(Bloomberg) -- Palantir Technologies Inc. Chief Executive Officer Alex Karp said the company’s strategy to reach new business clients is working, especially in the US.

“Palantir is growing like a weed in the US. Our products are succeeding,” Karp said in an interview with Bloomberg Television that will air Wednesday. Palantir, which was co-founded by billionaire Peter Thiel, is a Colorado-based data technology company with a market value of about $17 billion. 

Palantir also announced a five-year, $50 million deal Wednesday to provide its data software to Japan’s Sompo Holdings and the group’s related companies. Sompo has been a Palantir customer since 2019 and now uses the data management and intelligence software in its insurance and health care operations.
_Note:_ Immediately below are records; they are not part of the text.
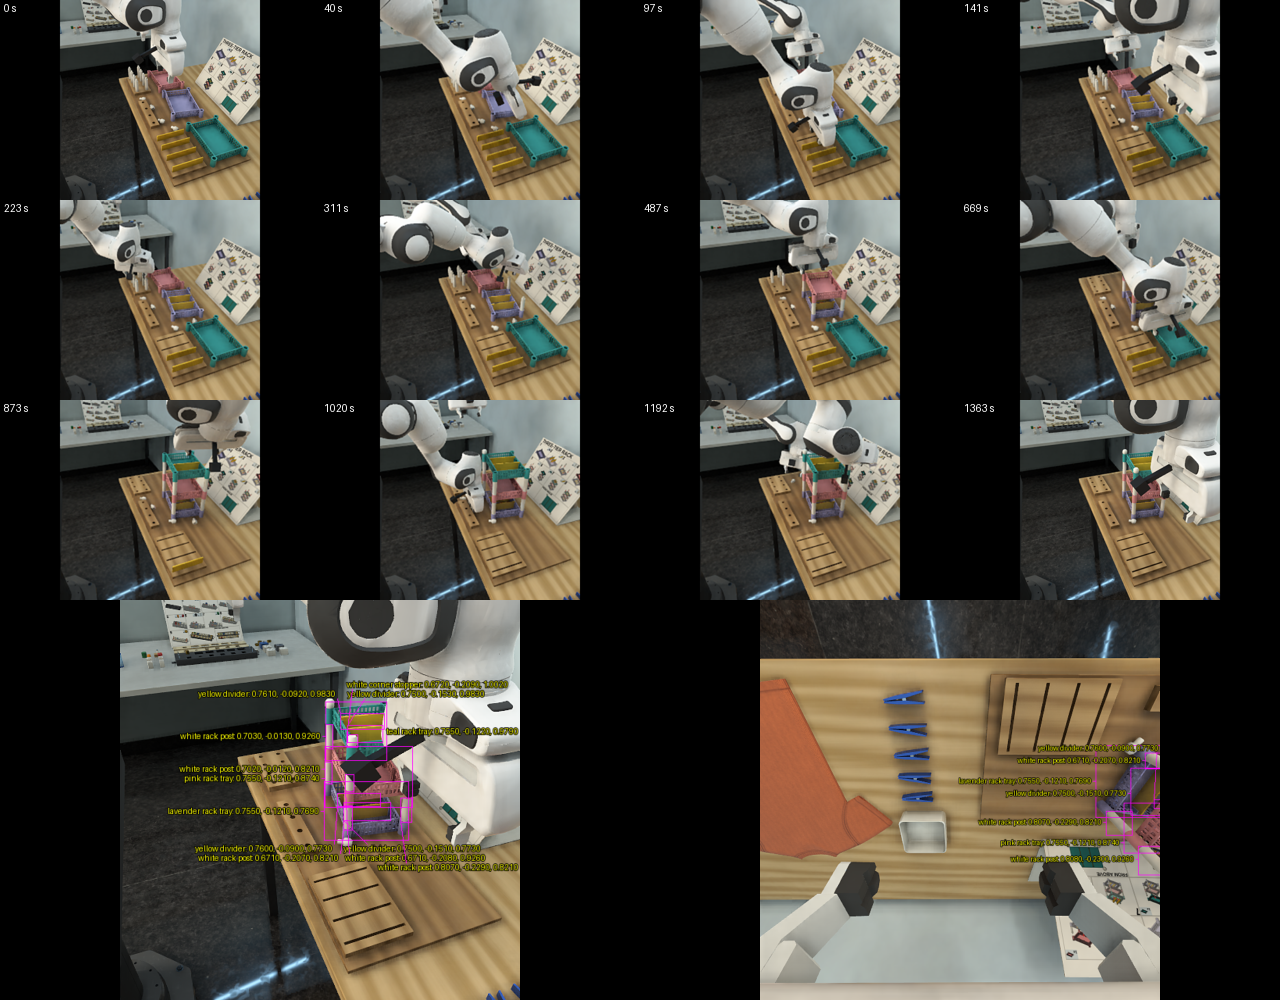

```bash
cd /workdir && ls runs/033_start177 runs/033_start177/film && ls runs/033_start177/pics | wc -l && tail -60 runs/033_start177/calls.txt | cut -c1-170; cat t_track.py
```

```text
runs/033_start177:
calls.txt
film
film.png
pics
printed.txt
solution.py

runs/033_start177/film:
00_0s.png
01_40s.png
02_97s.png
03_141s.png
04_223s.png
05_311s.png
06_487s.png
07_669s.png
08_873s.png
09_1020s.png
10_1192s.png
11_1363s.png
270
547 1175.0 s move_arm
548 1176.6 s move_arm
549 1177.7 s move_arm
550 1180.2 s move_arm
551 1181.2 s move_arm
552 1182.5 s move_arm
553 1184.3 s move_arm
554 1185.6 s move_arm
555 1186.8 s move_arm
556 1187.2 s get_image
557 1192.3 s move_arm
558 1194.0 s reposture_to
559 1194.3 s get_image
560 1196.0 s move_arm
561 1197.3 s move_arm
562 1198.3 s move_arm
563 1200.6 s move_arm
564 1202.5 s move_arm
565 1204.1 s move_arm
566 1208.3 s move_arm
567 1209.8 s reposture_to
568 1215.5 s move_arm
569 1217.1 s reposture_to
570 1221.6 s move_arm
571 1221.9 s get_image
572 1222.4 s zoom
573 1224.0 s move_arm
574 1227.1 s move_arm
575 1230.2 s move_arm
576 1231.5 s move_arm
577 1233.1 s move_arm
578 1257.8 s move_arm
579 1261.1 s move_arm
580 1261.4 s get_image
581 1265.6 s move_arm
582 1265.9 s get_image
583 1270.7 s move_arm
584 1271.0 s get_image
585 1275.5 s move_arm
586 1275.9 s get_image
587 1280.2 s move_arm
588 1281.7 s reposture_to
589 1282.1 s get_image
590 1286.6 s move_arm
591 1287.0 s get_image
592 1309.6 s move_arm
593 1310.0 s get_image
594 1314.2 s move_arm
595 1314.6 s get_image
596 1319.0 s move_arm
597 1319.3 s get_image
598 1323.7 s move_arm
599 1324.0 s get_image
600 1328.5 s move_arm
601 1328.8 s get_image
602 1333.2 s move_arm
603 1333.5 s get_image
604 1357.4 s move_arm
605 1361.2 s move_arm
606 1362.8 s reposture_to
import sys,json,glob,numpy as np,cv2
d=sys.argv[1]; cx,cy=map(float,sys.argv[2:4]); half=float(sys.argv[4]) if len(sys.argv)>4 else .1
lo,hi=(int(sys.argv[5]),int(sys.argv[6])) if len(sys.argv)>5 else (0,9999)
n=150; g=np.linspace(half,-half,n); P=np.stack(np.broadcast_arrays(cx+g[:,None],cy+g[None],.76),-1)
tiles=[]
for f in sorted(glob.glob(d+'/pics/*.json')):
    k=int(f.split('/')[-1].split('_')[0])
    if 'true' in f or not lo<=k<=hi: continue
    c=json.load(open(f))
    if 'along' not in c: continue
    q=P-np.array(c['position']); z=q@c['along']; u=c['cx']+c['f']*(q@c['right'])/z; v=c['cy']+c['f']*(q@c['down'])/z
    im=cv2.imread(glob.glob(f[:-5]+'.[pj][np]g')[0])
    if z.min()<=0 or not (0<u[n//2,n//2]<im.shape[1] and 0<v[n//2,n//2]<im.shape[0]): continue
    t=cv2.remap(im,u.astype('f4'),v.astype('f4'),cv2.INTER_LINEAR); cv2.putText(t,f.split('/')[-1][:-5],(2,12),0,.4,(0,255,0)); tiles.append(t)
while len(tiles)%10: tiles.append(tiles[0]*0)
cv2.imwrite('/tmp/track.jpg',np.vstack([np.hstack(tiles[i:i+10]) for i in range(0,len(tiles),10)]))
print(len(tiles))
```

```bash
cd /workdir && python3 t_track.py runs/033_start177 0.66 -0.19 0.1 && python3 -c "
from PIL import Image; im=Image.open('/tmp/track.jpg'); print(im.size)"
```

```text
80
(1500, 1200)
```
The company will expand its use of Palantir to more employees with deal. 

The arrangement is small in dollar terms – analysts estimated Palantir took in $1.9 billion in revenue in 2022 — but it’s something of a vindication of Palantir’s commercial sales strategy to gain a foothold in large companies and expand. 

Karp touted Palantir’s progress with commercial clients on Wednesday at a private event located at the company’s former Silicon Valley headquarters. “We’re pretty close to cracking the nut in the US and now we need to expand this” to other countries, he said.

Palantir’s new commercial customers, including J.D. Power and Dish Network Corp., also attended or presented at Wednesday’s event. Palantir is expected to report its year-end financial results on Feb. 13.

Palantir is coming off a tough year, with its shares falling 65% in 2022. That’s a more severe decline than the tech-heavy Nasdaq Composite Index, which fell 33% last year.

The company, now based in Denver, has famously shunned the California tech scene and its politics. “Silicon Valley has obviously failed in its mission to produce technology that’s useful to the world and makes it a better place,” Karp said.